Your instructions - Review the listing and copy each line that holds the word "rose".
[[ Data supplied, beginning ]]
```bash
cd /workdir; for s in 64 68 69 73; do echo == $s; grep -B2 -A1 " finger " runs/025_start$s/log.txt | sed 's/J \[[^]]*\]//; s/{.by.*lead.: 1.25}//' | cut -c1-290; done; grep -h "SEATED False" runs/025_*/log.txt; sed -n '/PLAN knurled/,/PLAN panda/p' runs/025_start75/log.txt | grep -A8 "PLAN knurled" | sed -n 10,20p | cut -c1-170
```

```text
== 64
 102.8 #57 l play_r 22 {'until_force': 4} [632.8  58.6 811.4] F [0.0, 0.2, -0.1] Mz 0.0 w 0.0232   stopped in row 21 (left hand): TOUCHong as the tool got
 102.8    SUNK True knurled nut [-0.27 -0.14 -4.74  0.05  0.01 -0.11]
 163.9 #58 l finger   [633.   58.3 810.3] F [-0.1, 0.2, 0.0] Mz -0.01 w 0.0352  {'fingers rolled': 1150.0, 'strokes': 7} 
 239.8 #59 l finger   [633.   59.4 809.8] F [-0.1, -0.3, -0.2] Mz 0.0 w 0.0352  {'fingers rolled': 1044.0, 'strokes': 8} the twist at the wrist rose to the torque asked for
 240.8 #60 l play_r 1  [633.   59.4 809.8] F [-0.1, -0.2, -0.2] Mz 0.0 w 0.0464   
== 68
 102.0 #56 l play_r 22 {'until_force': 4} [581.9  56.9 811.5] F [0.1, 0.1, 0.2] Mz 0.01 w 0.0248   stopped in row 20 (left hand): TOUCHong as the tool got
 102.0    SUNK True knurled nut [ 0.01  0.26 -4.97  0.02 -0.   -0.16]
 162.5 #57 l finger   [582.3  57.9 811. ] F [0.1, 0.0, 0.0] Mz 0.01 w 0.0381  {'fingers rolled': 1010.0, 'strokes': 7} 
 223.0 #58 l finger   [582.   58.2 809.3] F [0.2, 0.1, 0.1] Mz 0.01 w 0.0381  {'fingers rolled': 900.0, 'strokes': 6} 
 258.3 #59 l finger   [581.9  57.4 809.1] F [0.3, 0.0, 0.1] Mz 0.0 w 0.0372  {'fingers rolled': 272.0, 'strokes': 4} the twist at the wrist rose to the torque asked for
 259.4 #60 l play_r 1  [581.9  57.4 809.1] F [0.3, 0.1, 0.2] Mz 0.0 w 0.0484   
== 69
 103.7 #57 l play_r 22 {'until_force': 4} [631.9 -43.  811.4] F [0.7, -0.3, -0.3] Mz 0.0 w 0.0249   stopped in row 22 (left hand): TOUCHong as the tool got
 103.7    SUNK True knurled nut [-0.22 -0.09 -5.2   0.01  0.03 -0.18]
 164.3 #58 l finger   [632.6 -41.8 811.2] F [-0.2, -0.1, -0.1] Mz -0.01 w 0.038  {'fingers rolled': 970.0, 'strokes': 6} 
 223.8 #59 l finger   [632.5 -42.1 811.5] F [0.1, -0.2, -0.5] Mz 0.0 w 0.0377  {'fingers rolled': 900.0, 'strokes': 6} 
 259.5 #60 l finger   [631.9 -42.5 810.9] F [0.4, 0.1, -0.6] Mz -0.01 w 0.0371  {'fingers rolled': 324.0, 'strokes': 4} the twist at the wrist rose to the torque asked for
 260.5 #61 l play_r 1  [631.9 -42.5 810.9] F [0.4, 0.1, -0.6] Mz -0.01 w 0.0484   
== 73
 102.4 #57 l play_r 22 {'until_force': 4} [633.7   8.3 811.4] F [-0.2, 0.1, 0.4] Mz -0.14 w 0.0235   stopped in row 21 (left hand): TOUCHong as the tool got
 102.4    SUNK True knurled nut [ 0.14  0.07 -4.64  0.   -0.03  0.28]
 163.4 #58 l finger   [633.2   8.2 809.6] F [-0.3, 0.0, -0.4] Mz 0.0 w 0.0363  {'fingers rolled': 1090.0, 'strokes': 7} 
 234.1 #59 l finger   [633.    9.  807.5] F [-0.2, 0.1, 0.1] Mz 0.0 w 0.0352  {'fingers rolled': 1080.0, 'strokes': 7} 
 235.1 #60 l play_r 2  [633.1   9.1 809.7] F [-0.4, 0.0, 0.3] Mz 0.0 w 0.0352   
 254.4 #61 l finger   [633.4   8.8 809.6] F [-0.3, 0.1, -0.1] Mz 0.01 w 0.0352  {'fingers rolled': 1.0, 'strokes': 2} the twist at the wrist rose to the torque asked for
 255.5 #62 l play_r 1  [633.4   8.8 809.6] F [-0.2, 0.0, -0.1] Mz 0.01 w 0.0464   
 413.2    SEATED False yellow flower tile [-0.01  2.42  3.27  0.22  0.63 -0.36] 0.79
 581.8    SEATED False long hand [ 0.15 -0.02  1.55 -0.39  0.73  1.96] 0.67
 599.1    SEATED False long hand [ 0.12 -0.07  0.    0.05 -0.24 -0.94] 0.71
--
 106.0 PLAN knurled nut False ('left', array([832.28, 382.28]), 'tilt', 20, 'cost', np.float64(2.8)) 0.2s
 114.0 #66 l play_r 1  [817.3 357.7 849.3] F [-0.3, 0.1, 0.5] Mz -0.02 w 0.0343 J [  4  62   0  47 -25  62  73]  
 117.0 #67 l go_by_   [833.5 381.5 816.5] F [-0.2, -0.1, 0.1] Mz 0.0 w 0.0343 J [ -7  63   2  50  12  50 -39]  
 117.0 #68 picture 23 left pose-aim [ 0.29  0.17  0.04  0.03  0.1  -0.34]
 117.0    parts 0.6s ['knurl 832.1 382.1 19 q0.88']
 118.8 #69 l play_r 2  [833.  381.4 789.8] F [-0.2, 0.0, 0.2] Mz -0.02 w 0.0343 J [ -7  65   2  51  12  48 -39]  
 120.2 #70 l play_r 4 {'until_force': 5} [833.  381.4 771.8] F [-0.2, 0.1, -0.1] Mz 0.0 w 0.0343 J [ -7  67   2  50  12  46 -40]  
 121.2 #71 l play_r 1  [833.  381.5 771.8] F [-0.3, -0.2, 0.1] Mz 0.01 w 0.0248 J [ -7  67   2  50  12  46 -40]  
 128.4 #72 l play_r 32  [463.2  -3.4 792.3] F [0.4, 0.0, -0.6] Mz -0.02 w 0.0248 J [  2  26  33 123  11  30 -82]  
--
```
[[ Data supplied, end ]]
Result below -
 239.8 #59 l finger   [633.   59.4 809.8] F [-0.1, -0.3, -0.2] Mz 0.0 w 0.0352  {'fingers rolled': 1044.0, 'strokes': 8} the twist at the wrist rose to the torque asked for
 258.3 #59 l finger   [581.9  57.4 809.1] F [0.3, 0.0, 0.1] Mz 0.0 w 0.0372  {'fingers rolled': 272.0, 'strokes': 4} the twist at the wrist rose to the torque asked for
 259.5 #60 l finger   [631.9 -42.5 810.9] F [0.4, 0.1, -0.6] Mz -0.01 w 0.0371  {'fingers rolled': 324.0, 'strokes': 4} the twist at the wrist rose to the torque asked for
 254.4 #61 l finger   [633.4   8.8 809.6] F [-0.3, 0.1, -0.1] Mz 0.01 w 0.0352  {'fingers rolled': 1.0, 'strokes': 2} the twist at the wrist rose to the torque asked for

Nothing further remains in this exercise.